Ensign criticized Democrats for speculating about future moves in Iraq before Petraeus makes his report.

"We need to see what General Petraeus, in the report, in the conclusions, in the recommendations, says in September," Ensign said. "Everybody's speculating. I don't think the other side is being responsible. They're playing politics while we're at war, and I think it's wrong."

Jack Reed said the Democrats' goals haven't changed.

"Frankly, I don't think we have to wait to hear from General Petraeus," Reed said. "I was in Baghdad recently, and I think there's not more he's going to tell us that we didn't know then. But to move forward with changing policy, the reality is, we need Republican support, and they say they want to wait for the report from General Petraeus. ... We're not waiting."

Reid said he expects Petraeus to point to signs of limited progress, such as increased security in Iraq's Anbar province. But pacification in one part of the country has only "pushed the bad people" to northern Iraq, Reid said, and the fact remains that American troops are the No. 1 target of al-Qaida forces in Iraq.

"Getting Americans out of Iraq will lead to more stability," Reid said. "In Iraq, we have American troops trying to protect the Sunnis, the Shias and the Kurds, and we have every one of those groups trying to kill our soldiers. Al-Qaida, which is mainly made up of outside people, who is their No. 1 enemy? It's the United States. ... So let's get us out of there, and leave a contingency dealing with counterterrorism, force protection and continual training of Iraqis."

Reid acknowledged the Iraqi factions are also fighting one another, but said they will settle their differences once the Americans are gone, perhaps by dividing into a three-part federation with a weak central government, as Biden has long suggested.
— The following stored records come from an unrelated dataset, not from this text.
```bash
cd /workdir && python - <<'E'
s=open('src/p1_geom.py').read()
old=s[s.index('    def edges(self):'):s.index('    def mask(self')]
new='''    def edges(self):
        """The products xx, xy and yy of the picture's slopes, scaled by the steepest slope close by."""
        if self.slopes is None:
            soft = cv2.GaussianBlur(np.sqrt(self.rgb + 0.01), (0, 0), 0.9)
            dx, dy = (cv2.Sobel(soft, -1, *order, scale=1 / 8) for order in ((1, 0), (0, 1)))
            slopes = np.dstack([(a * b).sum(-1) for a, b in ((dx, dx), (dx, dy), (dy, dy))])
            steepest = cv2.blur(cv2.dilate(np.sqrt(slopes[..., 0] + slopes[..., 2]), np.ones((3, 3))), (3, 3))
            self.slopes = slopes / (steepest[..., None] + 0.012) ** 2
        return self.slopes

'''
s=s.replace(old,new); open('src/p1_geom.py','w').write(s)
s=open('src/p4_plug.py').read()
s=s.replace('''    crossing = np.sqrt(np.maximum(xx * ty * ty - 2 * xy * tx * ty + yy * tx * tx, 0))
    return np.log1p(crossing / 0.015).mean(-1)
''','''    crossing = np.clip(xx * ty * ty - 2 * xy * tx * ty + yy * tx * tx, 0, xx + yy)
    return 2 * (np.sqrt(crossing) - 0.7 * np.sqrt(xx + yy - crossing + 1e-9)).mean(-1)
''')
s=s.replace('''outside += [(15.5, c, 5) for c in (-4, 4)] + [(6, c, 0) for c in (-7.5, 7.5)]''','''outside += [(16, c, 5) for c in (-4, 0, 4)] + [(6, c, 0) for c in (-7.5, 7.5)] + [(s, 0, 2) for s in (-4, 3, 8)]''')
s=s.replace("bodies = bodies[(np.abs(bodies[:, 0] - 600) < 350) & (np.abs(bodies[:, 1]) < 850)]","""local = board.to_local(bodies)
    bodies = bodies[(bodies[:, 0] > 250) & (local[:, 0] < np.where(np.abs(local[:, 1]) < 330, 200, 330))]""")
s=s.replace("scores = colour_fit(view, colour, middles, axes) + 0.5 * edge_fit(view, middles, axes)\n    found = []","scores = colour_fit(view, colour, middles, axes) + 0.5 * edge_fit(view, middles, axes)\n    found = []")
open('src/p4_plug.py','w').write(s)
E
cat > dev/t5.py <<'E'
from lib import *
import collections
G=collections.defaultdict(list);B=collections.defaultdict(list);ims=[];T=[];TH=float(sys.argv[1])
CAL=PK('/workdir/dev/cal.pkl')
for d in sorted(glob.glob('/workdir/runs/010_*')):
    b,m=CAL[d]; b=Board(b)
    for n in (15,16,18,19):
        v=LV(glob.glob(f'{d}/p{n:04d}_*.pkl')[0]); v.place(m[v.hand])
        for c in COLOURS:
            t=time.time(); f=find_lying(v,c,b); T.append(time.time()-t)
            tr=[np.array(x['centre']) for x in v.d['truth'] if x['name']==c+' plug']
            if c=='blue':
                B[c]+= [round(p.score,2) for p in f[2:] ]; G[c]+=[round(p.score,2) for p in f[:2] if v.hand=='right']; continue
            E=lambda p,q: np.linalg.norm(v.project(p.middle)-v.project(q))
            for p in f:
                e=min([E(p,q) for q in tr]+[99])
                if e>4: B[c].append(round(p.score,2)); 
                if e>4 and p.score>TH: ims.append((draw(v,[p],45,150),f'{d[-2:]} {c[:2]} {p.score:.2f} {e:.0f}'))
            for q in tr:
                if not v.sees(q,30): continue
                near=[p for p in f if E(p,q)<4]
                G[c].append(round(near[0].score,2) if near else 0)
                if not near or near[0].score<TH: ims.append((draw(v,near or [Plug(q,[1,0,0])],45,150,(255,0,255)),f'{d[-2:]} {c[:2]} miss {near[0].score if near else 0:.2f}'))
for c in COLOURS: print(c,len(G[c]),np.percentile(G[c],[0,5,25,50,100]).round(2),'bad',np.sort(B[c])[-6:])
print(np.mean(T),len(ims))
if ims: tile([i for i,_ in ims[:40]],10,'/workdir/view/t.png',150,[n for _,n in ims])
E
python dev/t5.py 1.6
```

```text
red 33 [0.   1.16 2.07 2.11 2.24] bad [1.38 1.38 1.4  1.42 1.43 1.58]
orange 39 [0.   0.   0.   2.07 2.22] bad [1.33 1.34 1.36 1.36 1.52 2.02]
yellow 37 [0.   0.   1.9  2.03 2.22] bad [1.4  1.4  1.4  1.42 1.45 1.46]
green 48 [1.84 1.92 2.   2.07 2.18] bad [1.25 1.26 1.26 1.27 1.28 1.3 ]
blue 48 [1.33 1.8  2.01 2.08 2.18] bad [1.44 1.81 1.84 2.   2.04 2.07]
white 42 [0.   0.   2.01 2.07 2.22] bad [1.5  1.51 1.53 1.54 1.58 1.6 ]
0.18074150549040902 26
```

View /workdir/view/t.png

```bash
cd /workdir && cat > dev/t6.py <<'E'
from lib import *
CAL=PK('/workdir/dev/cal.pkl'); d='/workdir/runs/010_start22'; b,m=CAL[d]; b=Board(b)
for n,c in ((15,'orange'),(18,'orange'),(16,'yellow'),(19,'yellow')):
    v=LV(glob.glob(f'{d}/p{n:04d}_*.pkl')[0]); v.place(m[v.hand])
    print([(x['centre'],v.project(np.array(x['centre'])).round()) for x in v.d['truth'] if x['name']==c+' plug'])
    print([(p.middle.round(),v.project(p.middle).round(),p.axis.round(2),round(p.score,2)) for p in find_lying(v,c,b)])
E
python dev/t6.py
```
"It's time they took over their own country," Reid said. "It'll take a little time, but it will stabilize."

Reid said he is waiting to hear what Petraeus says, but "I think we're back where we have to set a timeline to get our troops out of there. I think that we have to have a redeployment of our troops within the next 60 to 90 days."

Reid is hoping more Republicans will cross party lines to support a timeline. If not, he is considering other alternatives.

"Each day that goes by, quite frankly, is a day less that we have to deal with the Bush administration," he said.

But Reid said he is not resigned to waiting Bush out.

"We're going to continue to push. It's not going to be a wait without focusing on the failures in Iraq."